Половодье

Монумент, на нём конь и армянский герой — безымянный, пусть так, повернулся ко мне спиной. Баграмян, Налбандян, Абовян — наплевать. Как ему равнодушны мои имена, так и мне его — тоже. Я повыше, чем он, я сижу на холме и с него наблюдаю, как по дереву — тоже без имени — текут слёзы, удобряя засохшую почву. Как машины туда и сюда, так и я ни сюда, ни туда. Этот тёплый насмешливый город, где всегда не хватает места, пусть и маленький он, как иголка. Этот я под закатом питаюсь ломтиком солнца, будто стог сена. И такси проезжает, впускает меня — не меня — другого — совсем где-то рядом, отражая её — не её — родное — лицо, провожающее, не отпуская. Ночь, мороз, Петербург, мне слегка восемнадцать, я ложусь, говорю себе: «Так бывает». День, вода, Ереван, мне вчера ещё было семнадцать, иль неделю назад, иль когда? Мне так страшно сказать себе правду, собрать настоящие буквы в слово.

Я вышагиваю утро снова. Одной половиной — на час позади, в Петербурге, другой половиной — здесь, в Ереване. Всё, что между, всё — падает, распадается, это — вымысел, равнодушие. И я еду, иду, я выдумываю — этот текст, свою жизнь, что приснится назавтра, свои взгляды на то и на это, отрицаю себя, отрицаю других, будто ветер под знойным солнцем, пролетающий, отрицая жару, вызывающий гусиную кожу, будто ветер под снежным облаком, пробегающий внутрь куртки, отрицая её защиту, вызывающий дрожь, как нож. Ветер пуст, но его ощущают. Ветер — просто носитель идеи. На сегодня он аромат, с шеи сорванный в дикой спешке, а на завтра носитель войны, грязной вони и дыма разрухи. Так и я, так и я — откликается сердце резво.

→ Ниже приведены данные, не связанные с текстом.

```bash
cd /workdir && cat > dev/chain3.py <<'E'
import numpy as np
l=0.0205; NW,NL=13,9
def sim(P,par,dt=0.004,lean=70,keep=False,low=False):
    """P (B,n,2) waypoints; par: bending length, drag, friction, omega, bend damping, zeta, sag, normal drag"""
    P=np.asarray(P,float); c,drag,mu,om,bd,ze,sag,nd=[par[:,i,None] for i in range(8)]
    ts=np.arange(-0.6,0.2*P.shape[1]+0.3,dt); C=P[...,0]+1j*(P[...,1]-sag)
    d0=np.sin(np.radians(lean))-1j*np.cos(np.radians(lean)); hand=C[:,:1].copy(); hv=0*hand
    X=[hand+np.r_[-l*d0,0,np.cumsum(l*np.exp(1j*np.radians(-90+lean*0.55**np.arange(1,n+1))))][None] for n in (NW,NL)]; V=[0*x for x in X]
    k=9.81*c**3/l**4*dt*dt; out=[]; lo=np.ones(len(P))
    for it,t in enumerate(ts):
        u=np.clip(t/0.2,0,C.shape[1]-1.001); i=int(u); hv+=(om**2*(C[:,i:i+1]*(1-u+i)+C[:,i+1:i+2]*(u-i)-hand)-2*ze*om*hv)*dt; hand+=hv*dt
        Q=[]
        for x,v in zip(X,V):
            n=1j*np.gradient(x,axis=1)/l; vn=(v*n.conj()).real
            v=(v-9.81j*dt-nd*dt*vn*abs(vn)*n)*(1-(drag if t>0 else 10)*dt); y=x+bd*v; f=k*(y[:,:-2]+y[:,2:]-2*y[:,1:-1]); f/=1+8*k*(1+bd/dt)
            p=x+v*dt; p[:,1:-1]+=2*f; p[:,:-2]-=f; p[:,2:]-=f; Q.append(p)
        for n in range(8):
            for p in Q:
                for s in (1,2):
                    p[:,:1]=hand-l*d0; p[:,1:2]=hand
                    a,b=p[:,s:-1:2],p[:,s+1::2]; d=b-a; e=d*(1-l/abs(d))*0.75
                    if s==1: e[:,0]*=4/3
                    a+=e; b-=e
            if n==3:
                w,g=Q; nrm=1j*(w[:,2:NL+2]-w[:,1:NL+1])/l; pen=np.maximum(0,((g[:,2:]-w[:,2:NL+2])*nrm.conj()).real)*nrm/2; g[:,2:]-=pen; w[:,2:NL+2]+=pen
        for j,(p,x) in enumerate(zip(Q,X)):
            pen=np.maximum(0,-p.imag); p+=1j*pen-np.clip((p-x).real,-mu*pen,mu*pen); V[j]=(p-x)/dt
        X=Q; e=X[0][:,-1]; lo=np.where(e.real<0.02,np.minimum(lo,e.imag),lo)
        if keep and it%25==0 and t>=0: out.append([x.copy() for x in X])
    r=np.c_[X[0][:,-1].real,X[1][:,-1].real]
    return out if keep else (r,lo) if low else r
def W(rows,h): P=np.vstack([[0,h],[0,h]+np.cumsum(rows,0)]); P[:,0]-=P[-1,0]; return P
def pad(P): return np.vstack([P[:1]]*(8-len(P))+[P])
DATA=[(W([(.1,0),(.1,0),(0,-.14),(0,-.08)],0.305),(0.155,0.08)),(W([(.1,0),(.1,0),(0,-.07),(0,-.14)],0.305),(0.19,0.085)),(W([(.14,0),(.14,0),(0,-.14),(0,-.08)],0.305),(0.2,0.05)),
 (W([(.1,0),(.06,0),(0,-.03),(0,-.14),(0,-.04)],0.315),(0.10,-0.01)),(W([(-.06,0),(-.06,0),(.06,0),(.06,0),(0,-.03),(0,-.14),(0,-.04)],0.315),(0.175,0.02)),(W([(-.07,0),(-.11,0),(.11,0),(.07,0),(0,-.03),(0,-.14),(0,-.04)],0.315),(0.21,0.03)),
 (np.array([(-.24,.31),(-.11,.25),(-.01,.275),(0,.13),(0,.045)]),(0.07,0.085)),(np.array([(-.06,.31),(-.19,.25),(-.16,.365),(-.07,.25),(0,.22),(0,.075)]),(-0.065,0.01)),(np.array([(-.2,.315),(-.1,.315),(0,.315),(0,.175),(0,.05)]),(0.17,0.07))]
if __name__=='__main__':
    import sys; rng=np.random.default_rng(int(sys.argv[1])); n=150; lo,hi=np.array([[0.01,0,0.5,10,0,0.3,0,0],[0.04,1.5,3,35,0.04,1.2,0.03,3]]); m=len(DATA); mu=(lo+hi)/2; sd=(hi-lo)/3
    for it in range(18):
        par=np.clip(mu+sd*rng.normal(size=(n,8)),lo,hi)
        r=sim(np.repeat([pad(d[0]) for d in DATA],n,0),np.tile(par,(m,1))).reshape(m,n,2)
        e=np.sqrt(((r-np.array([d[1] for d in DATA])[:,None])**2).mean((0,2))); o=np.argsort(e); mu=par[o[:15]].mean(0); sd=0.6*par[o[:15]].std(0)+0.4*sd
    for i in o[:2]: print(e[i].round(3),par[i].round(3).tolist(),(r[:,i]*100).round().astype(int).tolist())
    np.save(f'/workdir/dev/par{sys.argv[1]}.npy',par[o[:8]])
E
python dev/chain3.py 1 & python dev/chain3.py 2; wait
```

И шагаю опять, и впадаю в кровать, и глаза закрываются скоро. Обниму, потрепав её плечи чужими руками, проведу не своею ладонью по шее, обовью её малые груди — и проснусь не опять и не снова на жёстком матрасе от насморка, с ладонью в крови. Нету имени — нету слова, нету родины — нету дома. Декламирую пустоту только стоя. Но люблю. Подалёку, вблизи, отсюда, на коне, по земле, повсюду, то дрожа на ветру, то греясь, разговоры и шутки, Боже, всё люблю, что зовётся ею.

И тот ветер, что нёс самолёт — то ли с Пулкова, то ли в Звартноц — разносил по кабине пилота странный запах граната и яблони, стюардессам давал новый взгляд неизвестно-забытого цвета, пассажирам дарил насмешку, что у молодца, лезшего в сено и нашедшего там иглу, самолёт же дышал надеждой. Да, в тот день этот ветер — принёс идею: недоступную, запрещённую, может, глупую, непотребную — и идеей зовётся любовь. Написал — и опять, как тогда, в моих жилах застыла кровь.